While spatial differentiation has been previously reported for soil viral communities, prior studies considered larger areas with contrasting soil properties. A RAPD DNA study of soil viral diversity along a 4 km land-use transect (including forest, pasture, and cropland systems) found significant differences in viral community composition along the transect [82]. Similarly, a metagenomic characterization of peatland soils found distinct viral communities in three areas comprising different habitats along a permafrost gradient within a ~12,500 m2 area [14]. Although the spatial patterns in viral community composition detected in these studies correlated with differences in various environmental parameters, none of the soil properties that we measured in this study were able to explain the observed W–E spatial gradient. Moreover, we found no evidence of W–E spatial structuring in the coexisting bacterial and archaeal communities, suggesting that viruses were uniquely affected by an unknown underlying factor.

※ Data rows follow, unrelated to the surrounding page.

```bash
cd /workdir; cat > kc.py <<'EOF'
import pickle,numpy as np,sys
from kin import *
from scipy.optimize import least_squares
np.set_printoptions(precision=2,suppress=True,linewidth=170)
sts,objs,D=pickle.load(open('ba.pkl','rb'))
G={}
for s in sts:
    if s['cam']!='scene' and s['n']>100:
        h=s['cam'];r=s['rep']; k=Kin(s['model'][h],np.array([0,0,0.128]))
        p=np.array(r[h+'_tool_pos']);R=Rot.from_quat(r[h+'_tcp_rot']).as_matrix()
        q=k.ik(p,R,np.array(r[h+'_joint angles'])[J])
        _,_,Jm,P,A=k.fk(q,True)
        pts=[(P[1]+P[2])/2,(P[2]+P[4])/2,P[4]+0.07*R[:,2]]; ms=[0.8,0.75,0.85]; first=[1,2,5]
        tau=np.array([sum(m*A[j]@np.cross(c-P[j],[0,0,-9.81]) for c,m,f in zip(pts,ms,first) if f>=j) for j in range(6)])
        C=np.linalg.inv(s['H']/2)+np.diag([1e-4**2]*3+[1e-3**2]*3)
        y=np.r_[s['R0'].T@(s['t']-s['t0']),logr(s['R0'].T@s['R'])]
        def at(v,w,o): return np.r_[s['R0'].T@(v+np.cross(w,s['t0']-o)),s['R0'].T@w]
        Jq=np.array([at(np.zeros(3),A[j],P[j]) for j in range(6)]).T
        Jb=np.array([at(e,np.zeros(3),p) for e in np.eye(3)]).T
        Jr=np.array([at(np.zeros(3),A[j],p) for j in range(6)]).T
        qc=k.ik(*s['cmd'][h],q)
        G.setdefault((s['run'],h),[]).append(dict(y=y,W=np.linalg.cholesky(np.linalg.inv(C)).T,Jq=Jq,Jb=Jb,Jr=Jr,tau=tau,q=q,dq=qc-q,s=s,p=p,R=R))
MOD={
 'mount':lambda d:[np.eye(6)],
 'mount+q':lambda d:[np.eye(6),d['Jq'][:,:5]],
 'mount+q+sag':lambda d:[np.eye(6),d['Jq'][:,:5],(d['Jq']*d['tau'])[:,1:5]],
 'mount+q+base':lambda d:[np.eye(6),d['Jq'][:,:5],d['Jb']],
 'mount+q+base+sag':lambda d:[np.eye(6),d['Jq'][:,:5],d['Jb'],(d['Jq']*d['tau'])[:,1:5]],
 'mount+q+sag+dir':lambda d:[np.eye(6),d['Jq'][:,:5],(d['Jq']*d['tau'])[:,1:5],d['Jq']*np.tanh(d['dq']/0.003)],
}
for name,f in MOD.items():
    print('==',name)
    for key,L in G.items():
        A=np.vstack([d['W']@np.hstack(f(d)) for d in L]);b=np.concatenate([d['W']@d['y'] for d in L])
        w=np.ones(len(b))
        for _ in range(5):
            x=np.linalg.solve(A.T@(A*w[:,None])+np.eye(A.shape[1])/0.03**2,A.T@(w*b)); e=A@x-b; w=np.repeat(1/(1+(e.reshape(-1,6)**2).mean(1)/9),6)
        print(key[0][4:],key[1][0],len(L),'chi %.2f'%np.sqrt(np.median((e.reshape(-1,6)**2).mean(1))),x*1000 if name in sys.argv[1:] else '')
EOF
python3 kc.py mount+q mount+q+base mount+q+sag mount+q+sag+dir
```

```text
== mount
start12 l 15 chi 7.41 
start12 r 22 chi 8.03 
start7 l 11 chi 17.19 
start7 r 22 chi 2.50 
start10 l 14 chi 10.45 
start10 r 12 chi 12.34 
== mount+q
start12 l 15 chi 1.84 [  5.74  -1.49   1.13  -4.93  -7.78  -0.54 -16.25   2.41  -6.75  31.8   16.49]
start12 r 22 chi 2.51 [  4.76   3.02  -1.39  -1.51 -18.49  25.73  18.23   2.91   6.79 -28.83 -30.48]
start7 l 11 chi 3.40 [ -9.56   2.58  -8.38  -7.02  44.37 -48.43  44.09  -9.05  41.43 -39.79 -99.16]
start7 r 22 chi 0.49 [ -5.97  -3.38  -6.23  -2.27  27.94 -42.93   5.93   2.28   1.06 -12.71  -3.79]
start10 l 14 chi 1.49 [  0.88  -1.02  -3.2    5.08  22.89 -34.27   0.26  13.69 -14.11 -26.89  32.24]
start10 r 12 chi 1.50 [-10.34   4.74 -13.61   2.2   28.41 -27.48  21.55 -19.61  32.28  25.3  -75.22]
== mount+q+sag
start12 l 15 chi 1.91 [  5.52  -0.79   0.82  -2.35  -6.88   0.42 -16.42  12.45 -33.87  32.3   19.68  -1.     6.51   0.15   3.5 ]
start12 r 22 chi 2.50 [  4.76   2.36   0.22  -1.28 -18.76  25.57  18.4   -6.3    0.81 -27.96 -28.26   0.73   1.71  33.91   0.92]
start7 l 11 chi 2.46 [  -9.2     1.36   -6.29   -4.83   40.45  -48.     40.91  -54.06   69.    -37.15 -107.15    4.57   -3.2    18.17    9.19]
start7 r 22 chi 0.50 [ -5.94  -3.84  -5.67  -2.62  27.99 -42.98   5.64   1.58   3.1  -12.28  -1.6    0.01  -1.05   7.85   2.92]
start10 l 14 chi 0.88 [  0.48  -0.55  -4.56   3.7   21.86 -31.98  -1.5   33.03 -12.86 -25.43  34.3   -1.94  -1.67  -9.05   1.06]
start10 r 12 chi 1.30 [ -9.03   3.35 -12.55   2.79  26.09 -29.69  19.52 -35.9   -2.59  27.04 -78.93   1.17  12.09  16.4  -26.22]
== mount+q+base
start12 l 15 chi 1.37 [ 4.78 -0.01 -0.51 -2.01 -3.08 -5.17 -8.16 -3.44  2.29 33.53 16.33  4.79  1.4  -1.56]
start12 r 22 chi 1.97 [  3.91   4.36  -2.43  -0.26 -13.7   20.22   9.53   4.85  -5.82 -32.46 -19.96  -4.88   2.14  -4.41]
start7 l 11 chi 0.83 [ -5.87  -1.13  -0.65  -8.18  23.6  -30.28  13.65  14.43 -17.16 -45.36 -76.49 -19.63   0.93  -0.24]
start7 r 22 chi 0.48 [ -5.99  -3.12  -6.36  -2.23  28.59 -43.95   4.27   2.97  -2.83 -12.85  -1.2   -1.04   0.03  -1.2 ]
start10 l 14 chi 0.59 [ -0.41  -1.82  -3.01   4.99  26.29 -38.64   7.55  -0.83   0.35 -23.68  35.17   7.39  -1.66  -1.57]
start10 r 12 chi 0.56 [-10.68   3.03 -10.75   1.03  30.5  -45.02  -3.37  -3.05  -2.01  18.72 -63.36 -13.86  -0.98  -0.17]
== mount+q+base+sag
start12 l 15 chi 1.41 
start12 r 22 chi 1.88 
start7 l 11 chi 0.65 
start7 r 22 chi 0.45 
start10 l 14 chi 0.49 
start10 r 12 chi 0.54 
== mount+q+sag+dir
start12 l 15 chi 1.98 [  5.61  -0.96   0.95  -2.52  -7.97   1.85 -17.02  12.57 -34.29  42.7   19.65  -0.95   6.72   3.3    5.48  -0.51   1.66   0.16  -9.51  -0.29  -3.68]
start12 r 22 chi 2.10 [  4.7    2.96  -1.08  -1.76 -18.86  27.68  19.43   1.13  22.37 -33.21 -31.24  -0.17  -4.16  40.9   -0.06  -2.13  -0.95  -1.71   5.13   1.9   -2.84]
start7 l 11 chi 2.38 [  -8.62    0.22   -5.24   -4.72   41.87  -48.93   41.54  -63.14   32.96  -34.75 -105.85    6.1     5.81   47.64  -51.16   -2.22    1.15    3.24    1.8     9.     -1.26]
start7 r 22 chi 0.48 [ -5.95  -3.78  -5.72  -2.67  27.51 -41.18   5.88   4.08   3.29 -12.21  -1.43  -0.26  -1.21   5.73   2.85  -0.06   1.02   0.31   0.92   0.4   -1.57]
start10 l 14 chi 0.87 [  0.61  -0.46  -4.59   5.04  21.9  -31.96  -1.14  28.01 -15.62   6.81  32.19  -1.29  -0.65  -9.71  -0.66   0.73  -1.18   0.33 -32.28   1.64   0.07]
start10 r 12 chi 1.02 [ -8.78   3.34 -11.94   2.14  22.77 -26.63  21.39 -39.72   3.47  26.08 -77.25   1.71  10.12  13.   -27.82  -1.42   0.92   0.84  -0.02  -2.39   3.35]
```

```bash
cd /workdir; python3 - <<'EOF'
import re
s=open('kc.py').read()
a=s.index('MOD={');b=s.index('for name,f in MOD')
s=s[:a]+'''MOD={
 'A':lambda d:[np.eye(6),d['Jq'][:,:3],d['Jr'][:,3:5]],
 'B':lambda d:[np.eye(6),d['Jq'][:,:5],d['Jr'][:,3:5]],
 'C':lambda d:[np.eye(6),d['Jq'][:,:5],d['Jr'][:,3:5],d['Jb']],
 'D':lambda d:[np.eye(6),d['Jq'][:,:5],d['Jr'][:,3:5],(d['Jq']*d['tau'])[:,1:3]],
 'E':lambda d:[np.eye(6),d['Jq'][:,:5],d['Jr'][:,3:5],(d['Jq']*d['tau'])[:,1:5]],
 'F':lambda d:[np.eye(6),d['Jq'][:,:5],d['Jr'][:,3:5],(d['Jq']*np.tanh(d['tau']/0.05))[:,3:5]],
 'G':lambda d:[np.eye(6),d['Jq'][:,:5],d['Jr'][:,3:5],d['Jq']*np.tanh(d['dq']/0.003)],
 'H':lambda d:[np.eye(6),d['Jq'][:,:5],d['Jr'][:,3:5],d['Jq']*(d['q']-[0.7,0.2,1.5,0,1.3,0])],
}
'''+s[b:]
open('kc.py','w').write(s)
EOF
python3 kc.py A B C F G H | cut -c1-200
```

One possible explanation for the observed W–E spatial structuring of viral communities could be unidentified legacy effects from previous growing seasons that may have created an unrecognized gradient across the agricultural field (though we note that the field was tilled in both S–N and W–E directions shortly before biochar addition, likely dampening any potential legacy effects, and the field was fallow for at least one year prior to the start of our study). It has been proposed that rates of viral decay might be much slower than viral production in some soils [83], such that an accumulation of older viruses might explain differences in the W–E spatial structuring of viral, relative to microbial communities. However, if this were the case, we would expect most of the W–E spatially structured vOTUs to persist over time and exhibit the same abundance patterns in the April and August samples, yet more than half of these vOTUs were also differentially abundant between time points. Another potential factor that could have contributed to this W–E spatial differentiation is dispersal, consistent with the location of the sampled field next to a gravel road (Supplementary Fig. 1A). We speculate that vehicular traffic could have transported dust from the road to the field and/or provided vibrations to induce shifts in soil pore structure and hydraulic connectivity, both of which would presumably have been more pronounced closer to the source (the road). Additionally, contrasting conditions at the W–E borders of the field (a road on one side and more tomato fields on the other, Supplementary Fig. 1A) could also have led to edge effects. While little is known about the impact of edge effects on soil viruses, other biotic and abiotic properties of agricultural soils have been shown to be influenced by their proximity to the field border [84, 85]. Future studies could be designed to better disentangle the complex interactions of production, decay, selection, and dispersal on soil viral and microbial community composition.

Conclusions

By comparing total metagenomes and viromes from the same tomato soil samples, we showed that viromes recovered a richer and more taxonomically diverse set of dsDNA vOTUs than total metagenomes, even at lower sequencing depths. Moreover, total metagenomes mostly detected the highly persistent and abundant vOTUs, a pattern that highlights the greater ability of viromes to explore the rare virosphere. Analyzing the beta diversity trends of viral and microbial communities revealed coupled temporal shifts that coincided with changes in the biotic and abiotic properties of soil. Viral communities further displayed a compositional gradient along the sampled agricultural field that was not observed in the microbial communities, suggesting the presence of underlying factors that can differentially affect the spatial distribution of viral and microbial populations. Biochar amendments were also statistically correlated with and thus predicted to impact viral community composition. However, this effect was only evident after accounting for the variation associated with the spatiotemporal patterns structuring viral diversity, emphasizing the importance of replicated experimental design over space and time when evaluating the effect of treatments on soil viral communities in future experiments.